Member of the Rhode Island House of Representatives from the 1st district
- Incumbent
- Assumed office January 1, 2013
- Preceded by: John McCauley

Member of the Rhode Island House of Representatives from the 3rd district
- In office January 5, 1993 – January 1, 2013
- Preceded by: Ray Rickman
- Succeeded by: Thomas Palangio

Personal details
- Born: April 26, 1944 (age 82) Fanwood, New Jersey, U.S.
- Party: Democratic
- Education: Bucknell University
- Profession: Retail Store Manager
- Website: edithajello.org

= Edith Ajello =

American politician (born 1944)

Edith H. Ajello (born April 26, 1944) is an American politician and retail store manager. A Democrat, she has served in the Rhode Island House of Representatives since 1993, representing District 1 since 2013, and District 3 from 1993 to 2013. She is also store manager for Rustigan Rugs, an oriental rug outlet in Providence.

==Early life==
Ajello was born in 1944 in Fanwood, New Jersey.
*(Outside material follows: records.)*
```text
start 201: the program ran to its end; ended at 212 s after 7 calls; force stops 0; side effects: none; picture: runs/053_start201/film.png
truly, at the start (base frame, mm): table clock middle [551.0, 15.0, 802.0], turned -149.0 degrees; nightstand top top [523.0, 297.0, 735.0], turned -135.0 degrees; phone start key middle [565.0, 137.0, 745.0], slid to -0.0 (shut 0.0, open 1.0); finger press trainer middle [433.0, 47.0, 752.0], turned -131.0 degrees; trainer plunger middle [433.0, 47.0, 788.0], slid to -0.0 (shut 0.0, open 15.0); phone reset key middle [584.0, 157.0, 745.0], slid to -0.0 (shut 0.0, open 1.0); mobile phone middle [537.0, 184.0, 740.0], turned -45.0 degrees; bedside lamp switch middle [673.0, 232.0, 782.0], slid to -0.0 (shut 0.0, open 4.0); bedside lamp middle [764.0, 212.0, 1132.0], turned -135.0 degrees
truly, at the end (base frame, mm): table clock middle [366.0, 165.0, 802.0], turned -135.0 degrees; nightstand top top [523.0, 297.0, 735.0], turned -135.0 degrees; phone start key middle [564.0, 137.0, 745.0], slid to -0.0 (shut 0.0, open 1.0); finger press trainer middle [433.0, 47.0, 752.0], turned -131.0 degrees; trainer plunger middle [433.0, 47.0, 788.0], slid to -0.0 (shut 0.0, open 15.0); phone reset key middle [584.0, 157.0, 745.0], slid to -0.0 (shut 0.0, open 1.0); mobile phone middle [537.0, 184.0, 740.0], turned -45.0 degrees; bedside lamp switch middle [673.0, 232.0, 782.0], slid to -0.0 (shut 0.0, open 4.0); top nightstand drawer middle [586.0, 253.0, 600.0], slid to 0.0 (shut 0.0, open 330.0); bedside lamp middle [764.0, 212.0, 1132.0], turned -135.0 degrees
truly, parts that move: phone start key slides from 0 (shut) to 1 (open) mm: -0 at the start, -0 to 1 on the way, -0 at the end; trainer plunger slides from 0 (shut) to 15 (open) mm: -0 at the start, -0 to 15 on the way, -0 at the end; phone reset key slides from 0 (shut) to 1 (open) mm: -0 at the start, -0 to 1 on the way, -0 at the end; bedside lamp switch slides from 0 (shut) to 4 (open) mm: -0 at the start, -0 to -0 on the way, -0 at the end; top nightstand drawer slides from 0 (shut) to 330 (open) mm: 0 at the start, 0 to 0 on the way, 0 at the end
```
She earned her BA in psychology from Bucknell University in neighboring Pennsylvania.

== Career ==
Ajello works as a store manager for V. George Rustigian Rugs in Providence, Rhode Island, and also serves on the boards of the Women's Health & Education Fund, The Coalition to Preserve Choice, and the Mile of History Association (MoHa).

==Elections==
- 1992 Ajello won the September 15, 1992 Democratic Primary and won the November 3, 1992 General election with 1,995 votes (73.6%) against Republican nominee Homer Shirley.
- 1994 Ajello was challenged in the September 13, 1994 Democratic Primary, but won, and was unopposed for the November 8, 1994 General election, winning with 1,243 votes.
- 1996 Ajello was unopposed for both the September 10, 1996 Democratic Primary, winning with 134 votes, and the November 5, 1996 General election with 1,428 votes.
- 1998 Ajello was challenged in the September 15, 1998 Democratic Primary, winning with 435 votes (55.0%) and won the November 3, 1998 General election with 1,409 votes (90.8%) against Independent candidate Peter Scharf.
- 2000 Ajello was unopposed for both the September 12, 2000 Democratic Primary, winning with 380 votes and the November 7, 2000 General election, winning with 1,980 votes.
- 2002 Ajello was unopposed for the September 10, 2002 Democratic Primary, winning with 1,548 votes and won the November 5, 2002 General election with 2,692 votes (82.4%) against Republican nominee Karl Poirier.
- 2004 Ajello was opposed by Dr. Howard Schulman in a Democratic Primary, winning 598 to 277 and won the November 2, 2004 General election with 3,241 votes (77.8%) against Republican nominee Daniel Harrop.
- 2006 Ajello was unopposed for both the September 12, 2006 Democratic Primary, winning with 969 votes, and the November 7, 2006 General election, winning with 3,104 votes.
- 2008 Ajello was unopposed for the September 9, 2008 Democratic Primary, winning with 373 votes, and the November 4, 2008 General election, winning with 3,439 votes.
- 2010 Ajello and returning 2004 Republican challenger Daniel Harrop were both unopposed for their September 23, 2010 primaries, setting up a rematch; Ajello won the November 2, 2010 General election with 2,215 votes (73.5%) against Harrop.
- 2012 Redistricted to District 1, and with incumbent Representative John McCauley retiring, Ajello was unopposed for the September 11, 2012 Democratic Primary, winning with 1,059 votes and won the November 6, 2012 General election with 2,890 votes (79.4%) against Independent candidate Francisco Gonzalez.
- 2014 Ajello faced Nathaniel Hannah in the September 9, 2014 Democratic Primary. She won the nomination with 1,392 votes (78.6%). She then ran unopposed in the November 4, 2014 General election.
- 2016 Ajello was unopposed in the September 13, 2016 Democratic Primary. She defeated Independent Raymond M. Mathieu in the November 8, 2016 General election with 2,963 votes (67.8%) to Mathieu's 1,398 votes (32%).
- 2018 Ajello was unopposed in the September 12, 2018 Democratic Primary and in the November 6, 2018 general election.
- 2020 Ajello was unopposed in the September 8, 2020 Democratic Primary and in the November 3, 2020 general election.
- 2022 Ajello was unopposed in the September 13, 2022 Democratic Primary. She defeated Independent Thomas O'Connell in the November 8, 2022 general election with 2,444 votes (87.5%) to O'Connell's 332 (11.9%).
- 2024 Ajello was unopposed in the September 10, 2024 Democratic Primary and in the November 5, 2024 general election.
- 2026 Ajello defeated Michael Garman in the September 9, 2026 Democratic Primary. She won the nomination with 1,535 votes (72.3%) and will be unopposed in the November 3, 2026 general election.